A ‘clarification’ from the Dicastery for the Doctrine of the Faith


After few days since the publication of FS, another note, all of a sudden, came out. On 4 January 2024, the DDF issued a press release, in order to respond to an increasing and unexpected reaction to FS from numerous Bishops’ Conferences and from single Bishops and Cardinals. The main preoccupation of Card. Fernández is that the Episcopal rejection of FS may appear as a doctrinal opposition to his Dicastery and ultimately to the Holy Father, whose only and ab-solute authority is called upon from start to finish. Also the suspicion of an indirect accuse of heresy from Rome is perceptible. Why? One could quote the Latin: “excusatio non petita, accusation manifesta” (the unrequested excuse is a manifest accusation), when the press release comes rightly to this: 


Evidently, there is no room to distance ourselves doctrinally from this Declaration or to consider it heretical, contrary to the Tradition of the Church or blasphemous.


If there is no room why to declare it? Was more clarity needed from the outset? What is even more astonishing is that despite the promise to issue no further intervention as to detailing new blessings – the accent is on spontaneity – this latest document is all about that, giving even an example of blessing and its timing.
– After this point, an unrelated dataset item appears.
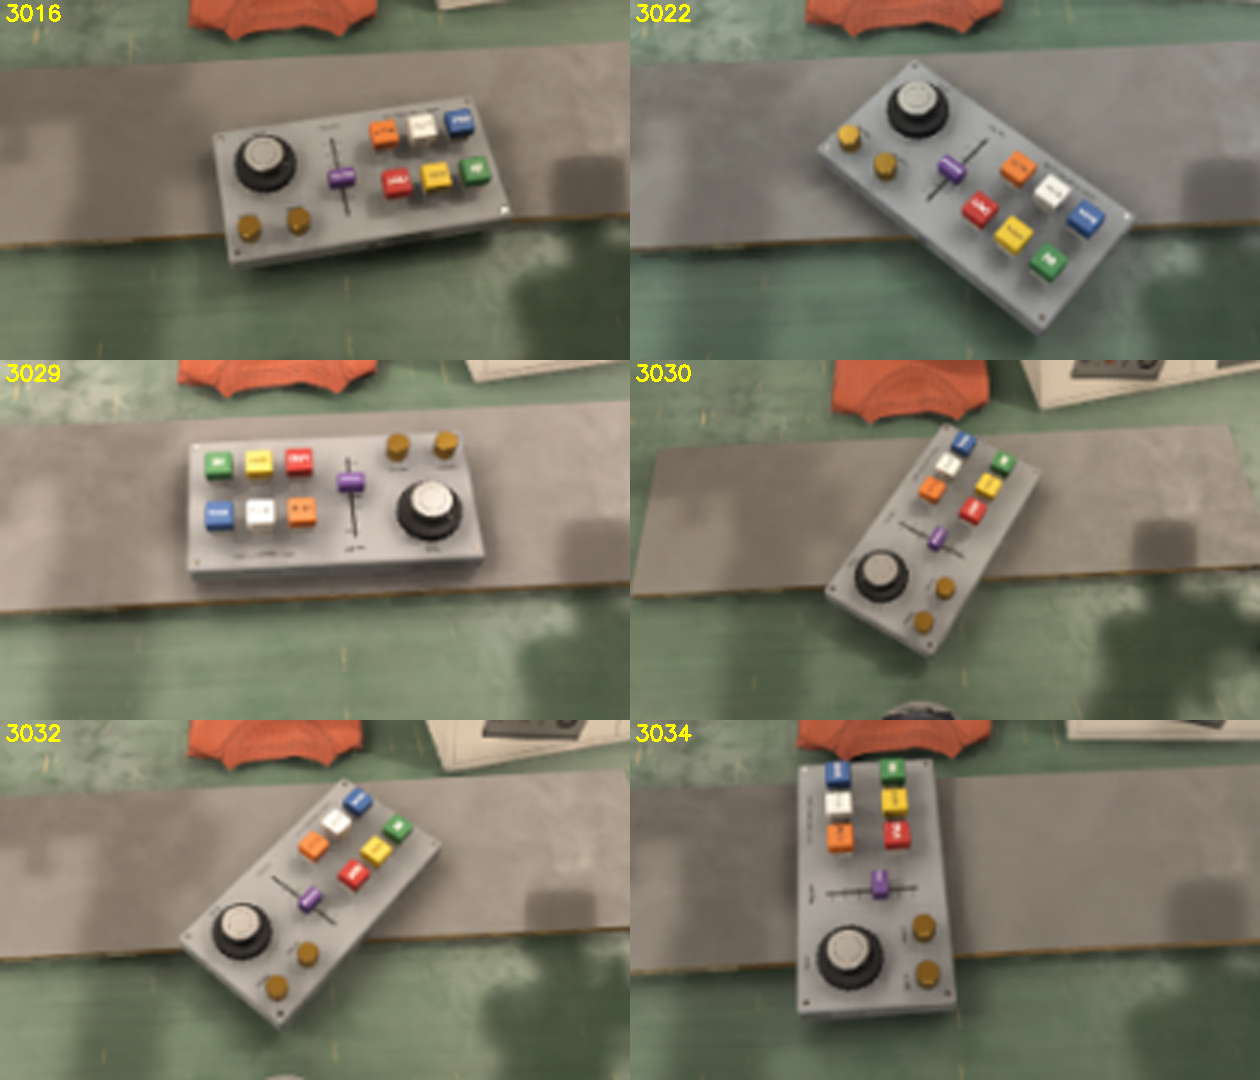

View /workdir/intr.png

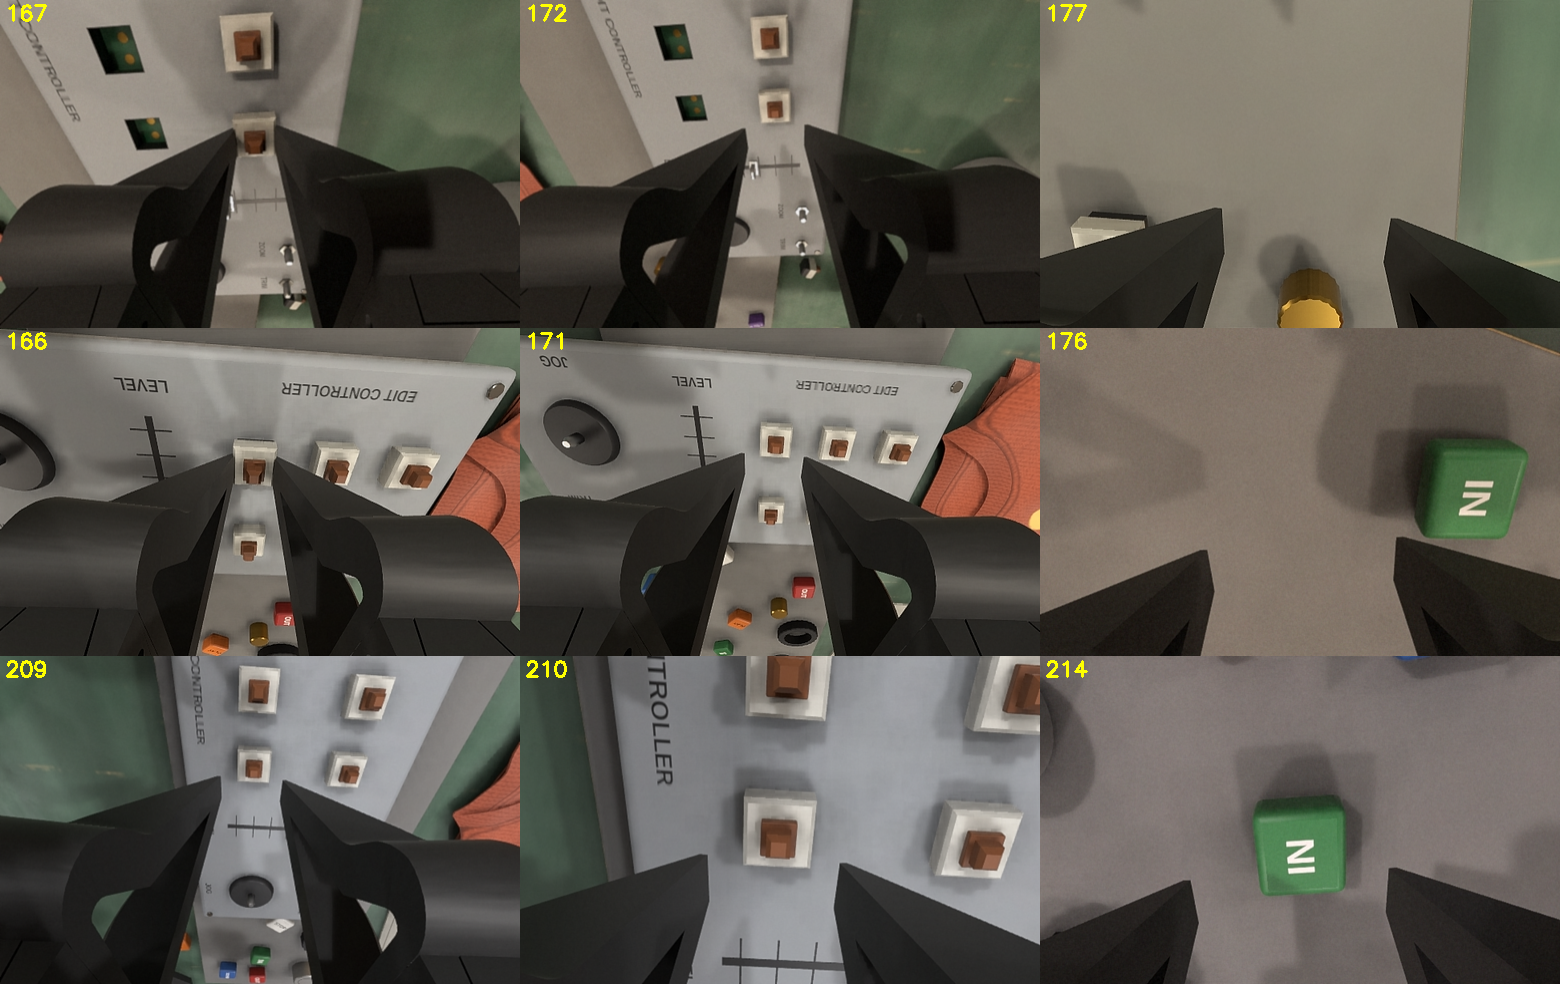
Those “10 or 15 seconds” a blessing may last about well display the spectrum of the new doctrinal function assigned to pastorality. Unfortunately, the main issue with FS remains, the elephant is still in the room. Once again and in a more compassionate manner, they try to reinforce the doctrinal principle: irregular couples and same sex couples can be blessed, when they, according to Catholic moral doctrine, simply cannot.